Le limitazioni imposte dalla rigida tutela dell’uomo in Arabia Saudita sono comuni alle donne di tutte le classi sociali, dal ceto più alto a quello più basso la donna dovrà sempre ottenere il permesso del proprio tutore per viaggiare, lavorare, sposarsi e perfino per uscire dal carcere. Questo significa che se una donna ha scontato una pena in prigione al momento del rilascio è il suo tutore a dover dare l’approvazione perché torni in libertà. Se egli ritiene che, per esempio la donna abbia disonorato la famiglia e che non sia moralmente accettabile riprenderla di nuovo in casa, la prigioniera non viene rilasciata.

 

«È straordinario pensare a quanto siamo riuscite a ottenere nonostante tutte le restrizioni alle quali siamo sottoposte…Ora che molte più donne stanno lavorando, credo ci saranno dei cambiamenti. È inevitabile!»

 

 

Khadija, 42 anni

La questione non cambia quando bisogna affrontare situazioni più semplici e all’ordine del giorno: dal deposito in banca all’affitto di un appartamento è sempre necessario prima ottenere il consenso maschile, ma la stessa cosa accade anche quando si tratta di avere accesso alle cure mediche. Ogni possibilità di sopravvivenza e di carriera per una donna in Arabia Saudita è quindi una diretta conseguenza del buon senso e della “magnanimità”, se di questo si può parlare in una situazione così tragica, del proprio tutore. Non è raro inoltre che alcuni di essi accordino il loro consenso per viaggiare e lavorare, o comunque condurre una vita più emancipata, dietro il pagamento di consistenti somme di denaro.

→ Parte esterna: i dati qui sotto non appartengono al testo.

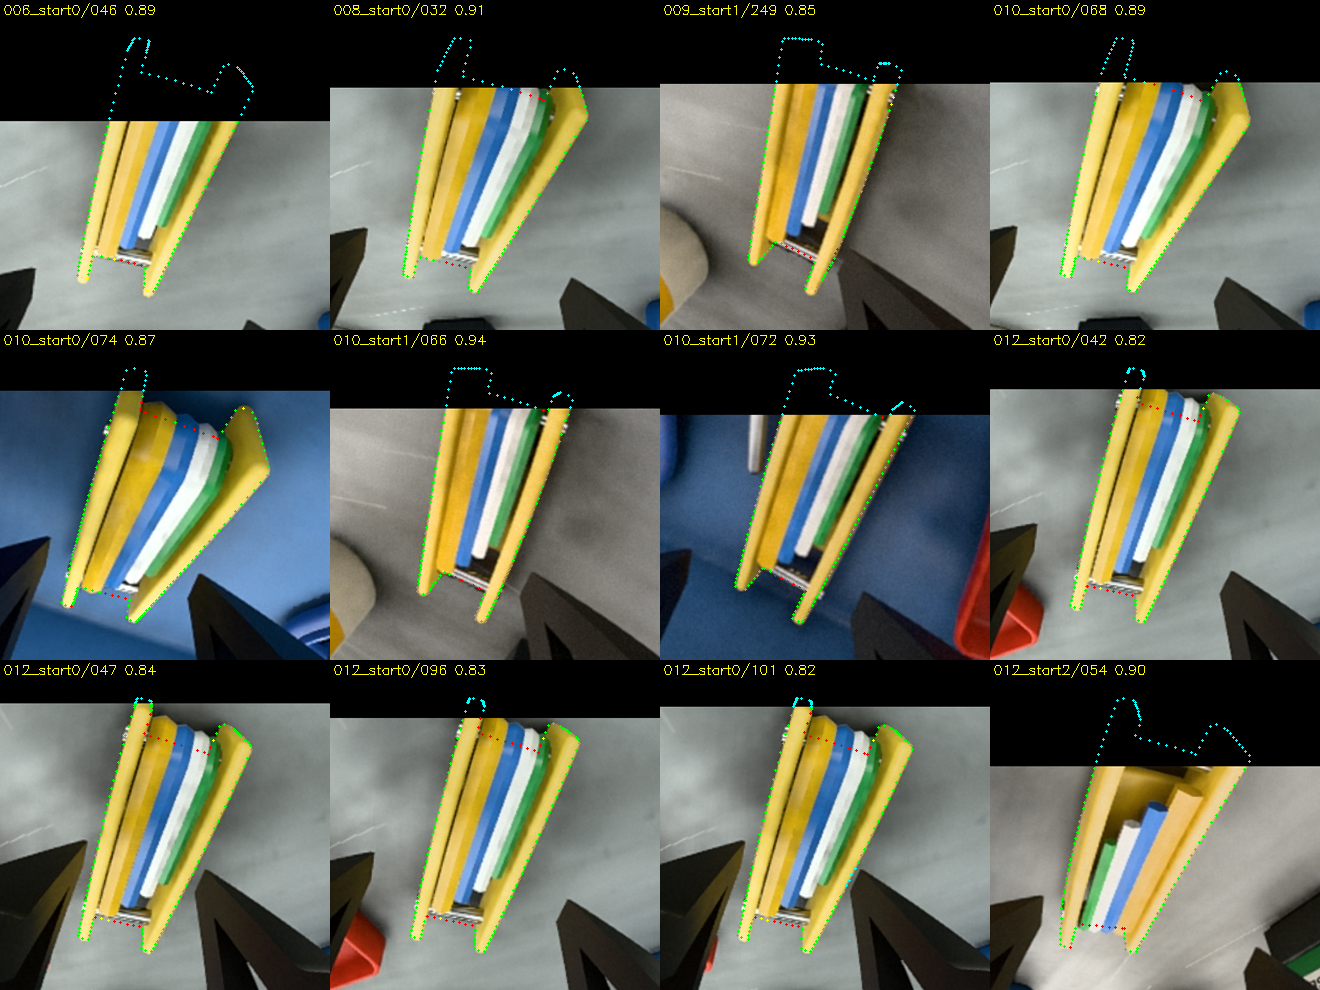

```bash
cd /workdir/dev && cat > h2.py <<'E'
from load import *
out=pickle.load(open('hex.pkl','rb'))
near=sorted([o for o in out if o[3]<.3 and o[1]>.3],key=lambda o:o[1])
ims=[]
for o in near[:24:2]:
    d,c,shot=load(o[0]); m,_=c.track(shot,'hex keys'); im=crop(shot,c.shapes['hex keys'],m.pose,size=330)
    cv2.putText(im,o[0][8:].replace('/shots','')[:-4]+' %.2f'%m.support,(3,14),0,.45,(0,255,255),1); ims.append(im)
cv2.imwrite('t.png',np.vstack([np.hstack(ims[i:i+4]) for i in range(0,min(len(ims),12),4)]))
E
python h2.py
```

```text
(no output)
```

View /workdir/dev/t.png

Qualche timido cambiamento nel corso degli ultimi anni è stato fatto, basta pensare alle elezioni amministrative del dicembre 2015 alle quali hanno potuto partecipare anche le donne. Il merito di questo va a molte attiviste per i diritti umani hanno più volte fatto pressione sul governo saudita per ottenere la completa abolizione del sistema di tutela. Inoltre nel 2000 l’Arabia Saudita è entrata a far parte della Convenzione delle Nazioni Unite per l’eliminazione di tutte le forme di discriminazione contro le donne il che legalmente obbliga il Paese a colmare il ritardo e abolire il sistema di tutela maschile.

 

«La tutela maschile è sempre un incubo. Non voglio sposarmi perché non voglio che un estraneo mi controlli…tecnicamente questa è schiavitù»

 

 

Tala, 20 anni

Nonostante però il governo avesse espresso la sua disponibilità per abolire la legge più volte, prima nel 2009 e poi nel 2013, i miglioramenti sono ancora minimi – insufficienti, incompleti e inefficaci – e l’abolizione è ancora un miraggio lontano. Soprattutto, fino a quando questo non avverrà, rimarrà un miraggio altrettanto lontano la realizzazione da parte del governo di Vision 2030, il piano di sviluppo per il futuro presentato per rilanciare l’economia del Paese, all’interno del quale le donne (esattamente la metà dell’intera popolazione) vengono definite come una “grande risorsa” le cui capacità dovranno essere sviluppate per il bene dell’economia e della società saudita. Il cambiamento quindi deve iniziare adesso e non può avvenire in modo graduale, come spiega chiaramente Hayat, 44enne saudita: «Non credo che tutto questo possa essere cambiato a piccoli passi. Deve succedere ora, subito. Abbiamo bisogno di un governo coraggioso che abolisca definitivamente la tutela maschile e realizzi maggior uguaglianza fra uomini e donne».